Hernandez worries that the state’s current ID law could disenfranchise college students, who are often questioned about their residency requirements.

“If somebody is doubting you’re a resident because you’re a student, it’s hard for you to really feel comfortable declaring you’re a resident because of the situation,” Hernandez said. “If you do it wrong, there’s a fine and potentially jail time. If you do it right, I guess it’s fine. It’s a false choice. You’re basically saying, ‘To be careful, you shouldn’t vote.'”

Accessing the proper forms of photo ID is also a challenge for voters in a rural state that spans two time zones.

“You might have to drive, in some cases, 40, 50 minutes, even an hour to get to a place where you could get an ID,” McLeod said. 

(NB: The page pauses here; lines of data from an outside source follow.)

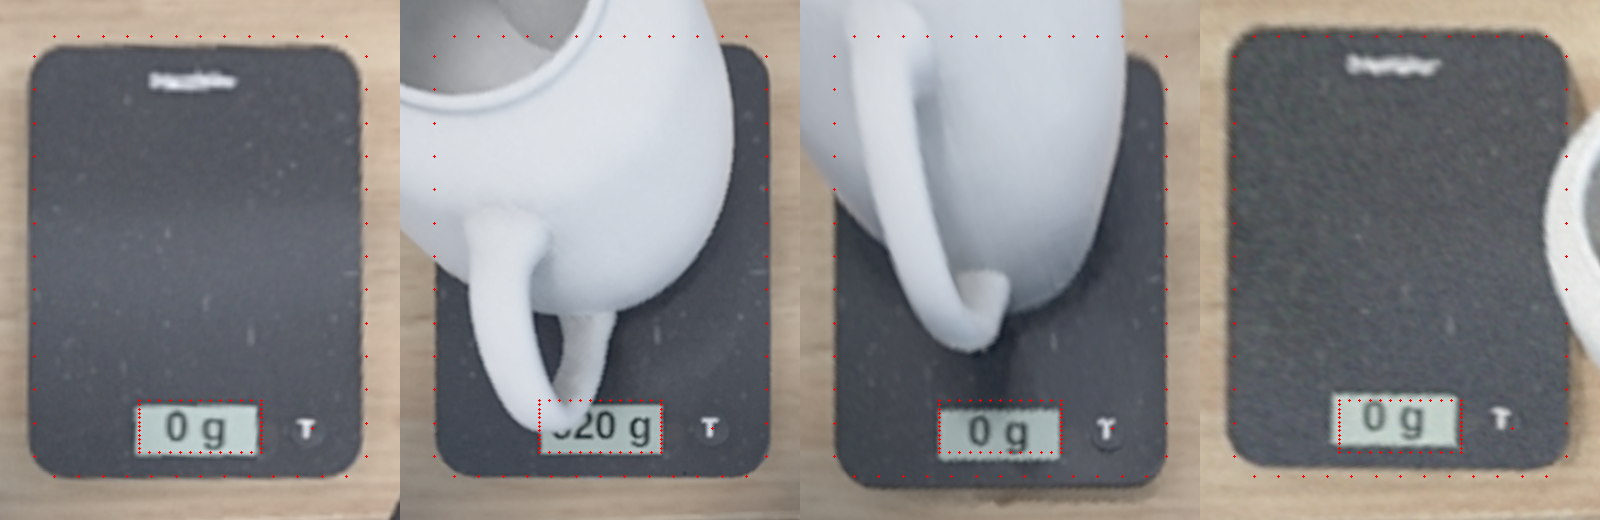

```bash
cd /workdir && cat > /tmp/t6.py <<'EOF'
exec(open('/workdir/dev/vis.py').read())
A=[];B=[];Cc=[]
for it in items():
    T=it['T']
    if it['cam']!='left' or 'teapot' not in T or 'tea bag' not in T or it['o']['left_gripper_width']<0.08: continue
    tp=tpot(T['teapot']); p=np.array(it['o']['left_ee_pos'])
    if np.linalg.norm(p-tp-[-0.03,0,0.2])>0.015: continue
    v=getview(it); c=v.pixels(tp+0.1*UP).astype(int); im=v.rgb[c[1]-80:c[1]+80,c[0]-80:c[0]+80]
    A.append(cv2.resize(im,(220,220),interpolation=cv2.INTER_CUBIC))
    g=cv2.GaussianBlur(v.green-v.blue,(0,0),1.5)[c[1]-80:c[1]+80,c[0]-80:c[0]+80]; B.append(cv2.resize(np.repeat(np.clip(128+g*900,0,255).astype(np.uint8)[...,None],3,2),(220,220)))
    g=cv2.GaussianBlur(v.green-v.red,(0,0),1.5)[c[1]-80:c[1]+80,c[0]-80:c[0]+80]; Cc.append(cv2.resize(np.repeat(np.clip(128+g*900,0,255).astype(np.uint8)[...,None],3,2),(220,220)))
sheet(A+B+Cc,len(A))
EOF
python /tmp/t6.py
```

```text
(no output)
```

There’s an Idaho county, for example, that’s roughly the same size as New Jersey.

Absentee ballots

Earlier this year, Idaho conducted its primary election entirely by mail. The state encouraged voters to request their absentee ballots well in advance and built a website to ease the process.

But the website crashed just prior to the May 19 registration deadline, resulting in a federal judge ordering the state to extend it.

“It was not as easy as it could have been,” McLeod said. “Some states just sent people absentee ballots. If you were registered to vote, they sent it to you. In Idaho, you had to ask.”

Neighboring Nevada, Oregon, Utah and Washington are among the nine states and Washington, D.C., that automatically mail absentee ballots to eligible voters. Montana, meanwhile, allows its counties to do so.

McLeod also worries about disruptions in the postal service, which could lead to ballots arriving late. In Idaho, absentee ballots for the general election must be received by 8 p.m. on Nov. 3. Their processing can start seven days prior to Election Day, but the counting can’t begin until the polls close.

“I filled out my absentee ballot, and it explicitly said it could take five days,” McLeod said. “There are two different post offices in Moscow, Idaho, but even if you drop it off at one, it could take five days to get to a building that’s maybe a mile from where I am right now. Go figure.”

Despite the challenges, mail-in voting boosted turnout in the primary, which garnered 38.1% voter turnout, the highest since 1980

Ripley expects the trend to continue in the general election. Without a statewide mask mandate, she said, some voters will choose to vote absentee rather than risk voting in person.

But Idaho Secretary of State Lawerence Denney, a Republican, sees mail-in voting as a temporary measure. Even though it led to higher voter turnout, he has said it’s unlikely the state will move entirely to a vote-by-mail system in the future.

“I think we’re pretty traditional in Idaho,” Denney told a local NBC affiliate. “A lot of people like to show up at the polls on Election Day, and I think that’s part of what we are in Idaho.”

McLeod gives credit to Idaho Republicans for expanding mail-in voting in the primary this year despite the Trump administration’s stance, which he calls “a ploy to discourage access to voting, which some people believe will favor their side in elections.”

“The [right to vote] has always been seen as a partisan issue because who gets to vote helps to determine who wins elections,” McLeod said. “If certain people can’t vote, their voices aren’t heard, elected officials don’t have to listen to them and policies aren’t changed in their favor.”